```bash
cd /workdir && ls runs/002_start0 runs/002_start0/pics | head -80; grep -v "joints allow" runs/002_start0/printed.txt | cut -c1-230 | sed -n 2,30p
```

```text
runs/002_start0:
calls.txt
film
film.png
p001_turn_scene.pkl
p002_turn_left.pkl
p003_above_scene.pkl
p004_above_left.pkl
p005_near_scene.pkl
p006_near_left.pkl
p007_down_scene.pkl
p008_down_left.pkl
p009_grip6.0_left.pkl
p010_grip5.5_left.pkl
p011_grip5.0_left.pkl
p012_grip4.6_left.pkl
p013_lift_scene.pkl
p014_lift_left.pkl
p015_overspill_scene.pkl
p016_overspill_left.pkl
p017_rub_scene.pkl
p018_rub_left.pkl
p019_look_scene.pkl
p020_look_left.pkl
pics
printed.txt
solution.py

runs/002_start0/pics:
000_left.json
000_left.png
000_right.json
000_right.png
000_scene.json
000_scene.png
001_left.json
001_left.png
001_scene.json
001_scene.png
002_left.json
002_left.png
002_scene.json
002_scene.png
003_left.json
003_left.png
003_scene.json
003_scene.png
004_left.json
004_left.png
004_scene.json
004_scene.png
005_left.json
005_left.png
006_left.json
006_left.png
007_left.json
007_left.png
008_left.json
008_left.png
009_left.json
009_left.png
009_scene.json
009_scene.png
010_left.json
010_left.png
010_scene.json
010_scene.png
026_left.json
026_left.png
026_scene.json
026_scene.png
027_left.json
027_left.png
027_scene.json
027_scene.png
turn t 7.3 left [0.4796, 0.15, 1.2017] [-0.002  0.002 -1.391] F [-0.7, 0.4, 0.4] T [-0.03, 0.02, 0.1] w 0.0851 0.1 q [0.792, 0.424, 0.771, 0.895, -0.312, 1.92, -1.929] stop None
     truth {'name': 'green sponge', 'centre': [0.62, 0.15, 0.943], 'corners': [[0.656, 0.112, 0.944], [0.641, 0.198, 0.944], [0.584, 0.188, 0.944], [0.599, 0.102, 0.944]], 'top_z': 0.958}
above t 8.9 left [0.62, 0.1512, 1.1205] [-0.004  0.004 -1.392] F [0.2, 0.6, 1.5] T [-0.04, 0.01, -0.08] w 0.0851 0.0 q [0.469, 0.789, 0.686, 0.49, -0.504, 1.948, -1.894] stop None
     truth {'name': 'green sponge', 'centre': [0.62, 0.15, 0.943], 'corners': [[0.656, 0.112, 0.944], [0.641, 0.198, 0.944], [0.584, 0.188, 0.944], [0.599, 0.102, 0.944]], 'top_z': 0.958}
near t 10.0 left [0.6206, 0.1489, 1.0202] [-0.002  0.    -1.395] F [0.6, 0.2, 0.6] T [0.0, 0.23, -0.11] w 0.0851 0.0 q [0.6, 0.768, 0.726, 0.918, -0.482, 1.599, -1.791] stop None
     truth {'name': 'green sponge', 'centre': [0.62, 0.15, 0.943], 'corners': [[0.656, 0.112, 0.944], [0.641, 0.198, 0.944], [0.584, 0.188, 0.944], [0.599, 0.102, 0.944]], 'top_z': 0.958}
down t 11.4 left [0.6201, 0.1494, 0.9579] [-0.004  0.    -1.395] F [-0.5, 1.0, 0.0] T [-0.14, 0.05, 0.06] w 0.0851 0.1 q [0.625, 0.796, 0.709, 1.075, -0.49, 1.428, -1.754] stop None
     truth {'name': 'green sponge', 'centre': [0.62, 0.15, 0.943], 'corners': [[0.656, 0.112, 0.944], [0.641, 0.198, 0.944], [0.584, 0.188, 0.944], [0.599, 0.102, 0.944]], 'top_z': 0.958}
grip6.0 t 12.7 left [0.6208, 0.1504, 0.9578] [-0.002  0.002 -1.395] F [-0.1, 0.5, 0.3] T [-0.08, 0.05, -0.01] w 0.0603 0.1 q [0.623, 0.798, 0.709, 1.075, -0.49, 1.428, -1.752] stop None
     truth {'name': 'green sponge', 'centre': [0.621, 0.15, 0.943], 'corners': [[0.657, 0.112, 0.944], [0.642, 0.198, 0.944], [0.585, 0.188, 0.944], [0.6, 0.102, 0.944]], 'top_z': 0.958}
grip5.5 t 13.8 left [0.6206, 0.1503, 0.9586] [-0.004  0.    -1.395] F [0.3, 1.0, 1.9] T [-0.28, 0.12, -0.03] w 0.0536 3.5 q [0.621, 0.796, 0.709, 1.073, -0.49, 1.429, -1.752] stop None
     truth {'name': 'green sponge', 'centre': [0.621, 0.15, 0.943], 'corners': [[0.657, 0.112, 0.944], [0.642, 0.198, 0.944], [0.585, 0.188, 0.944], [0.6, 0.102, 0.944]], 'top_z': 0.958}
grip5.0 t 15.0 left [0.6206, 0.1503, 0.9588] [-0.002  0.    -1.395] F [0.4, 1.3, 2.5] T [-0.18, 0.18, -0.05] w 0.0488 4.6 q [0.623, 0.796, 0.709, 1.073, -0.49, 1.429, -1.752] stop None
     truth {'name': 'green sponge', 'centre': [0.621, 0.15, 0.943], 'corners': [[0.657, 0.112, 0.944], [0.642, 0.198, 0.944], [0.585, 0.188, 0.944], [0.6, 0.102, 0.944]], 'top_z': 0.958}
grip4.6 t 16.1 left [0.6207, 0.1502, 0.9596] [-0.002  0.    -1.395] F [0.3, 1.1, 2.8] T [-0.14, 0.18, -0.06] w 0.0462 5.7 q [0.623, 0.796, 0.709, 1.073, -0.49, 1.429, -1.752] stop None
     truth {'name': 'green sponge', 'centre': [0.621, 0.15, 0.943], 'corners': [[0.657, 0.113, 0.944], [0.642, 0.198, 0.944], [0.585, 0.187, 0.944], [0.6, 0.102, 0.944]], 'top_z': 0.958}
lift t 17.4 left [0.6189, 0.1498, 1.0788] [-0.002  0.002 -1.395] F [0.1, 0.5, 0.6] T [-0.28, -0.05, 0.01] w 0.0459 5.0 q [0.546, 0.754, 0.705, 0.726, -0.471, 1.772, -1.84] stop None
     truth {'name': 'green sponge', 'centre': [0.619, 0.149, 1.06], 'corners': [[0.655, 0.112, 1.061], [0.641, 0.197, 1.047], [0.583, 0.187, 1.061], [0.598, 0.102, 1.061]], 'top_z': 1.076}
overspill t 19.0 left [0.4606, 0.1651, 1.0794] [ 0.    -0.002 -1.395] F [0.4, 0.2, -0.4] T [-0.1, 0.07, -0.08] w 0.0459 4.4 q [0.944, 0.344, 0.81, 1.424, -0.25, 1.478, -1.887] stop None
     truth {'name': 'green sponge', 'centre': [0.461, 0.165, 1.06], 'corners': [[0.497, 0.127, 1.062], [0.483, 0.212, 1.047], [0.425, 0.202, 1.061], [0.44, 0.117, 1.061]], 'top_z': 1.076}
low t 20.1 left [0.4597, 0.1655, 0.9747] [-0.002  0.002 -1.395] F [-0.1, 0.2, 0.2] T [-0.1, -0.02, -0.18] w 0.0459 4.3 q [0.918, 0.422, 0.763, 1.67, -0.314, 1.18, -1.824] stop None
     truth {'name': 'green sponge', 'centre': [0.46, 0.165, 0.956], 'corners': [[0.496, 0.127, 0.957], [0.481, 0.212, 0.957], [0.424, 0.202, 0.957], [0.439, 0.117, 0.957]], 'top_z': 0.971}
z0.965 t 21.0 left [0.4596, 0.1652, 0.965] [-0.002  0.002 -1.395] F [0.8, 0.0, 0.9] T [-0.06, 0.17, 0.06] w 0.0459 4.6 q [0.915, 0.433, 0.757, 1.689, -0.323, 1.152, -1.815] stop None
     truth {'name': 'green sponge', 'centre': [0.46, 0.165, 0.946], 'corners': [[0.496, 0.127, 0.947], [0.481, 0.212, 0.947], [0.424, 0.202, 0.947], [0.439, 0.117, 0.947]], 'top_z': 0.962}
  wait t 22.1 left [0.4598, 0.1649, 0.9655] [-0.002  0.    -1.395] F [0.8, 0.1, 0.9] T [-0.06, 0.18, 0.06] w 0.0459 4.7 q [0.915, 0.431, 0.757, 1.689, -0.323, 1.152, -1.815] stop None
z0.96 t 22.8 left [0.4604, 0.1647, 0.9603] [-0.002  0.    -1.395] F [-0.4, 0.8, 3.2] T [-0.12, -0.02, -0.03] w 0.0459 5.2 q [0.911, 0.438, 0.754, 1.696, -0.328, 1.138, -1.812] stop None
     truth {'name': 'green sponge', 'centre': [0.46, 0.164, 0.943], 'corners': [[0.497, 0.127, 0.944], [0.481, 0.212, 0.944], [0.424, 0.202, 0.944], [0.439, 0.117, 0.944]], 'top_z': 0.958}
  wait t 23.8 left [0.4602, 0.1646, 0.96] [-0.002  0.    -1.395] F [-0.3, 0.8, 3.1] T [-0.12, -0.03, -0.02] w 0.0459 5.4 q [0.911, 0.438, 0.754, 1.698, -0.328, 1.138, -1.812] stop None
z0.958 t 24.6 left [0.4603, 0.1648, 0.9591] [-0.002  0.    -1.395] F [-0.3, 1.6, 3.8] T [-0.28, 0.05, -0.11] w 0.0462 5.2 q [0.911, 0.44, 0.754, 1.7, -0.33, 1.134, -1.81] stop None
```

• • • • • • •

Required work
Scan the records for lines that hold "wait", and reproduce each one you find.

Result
  wait t 22.1 left [0.4598, 0.1649, 0.9655] [-0.002  0.    -1.395] F [0.8, 0.1, 0.9] T [-0.06, 0.18, 0.06] w 0.0459 4.7 q [0.915, 0.431, 0.757, 1.689, -0.323, 1.152, -1.815] stop None
  wait t 23.8 left [0.4602, 0.1646, 0.96] [-0.002  0.    -1.395] F [-0.3, 0.8, 3.1] T [-0.12, -0.03, -0.02] w 0.0459 5.4 q [0.911, 0.438, 0.754, 1.698, -0.328, 1.138, -1.812] stop None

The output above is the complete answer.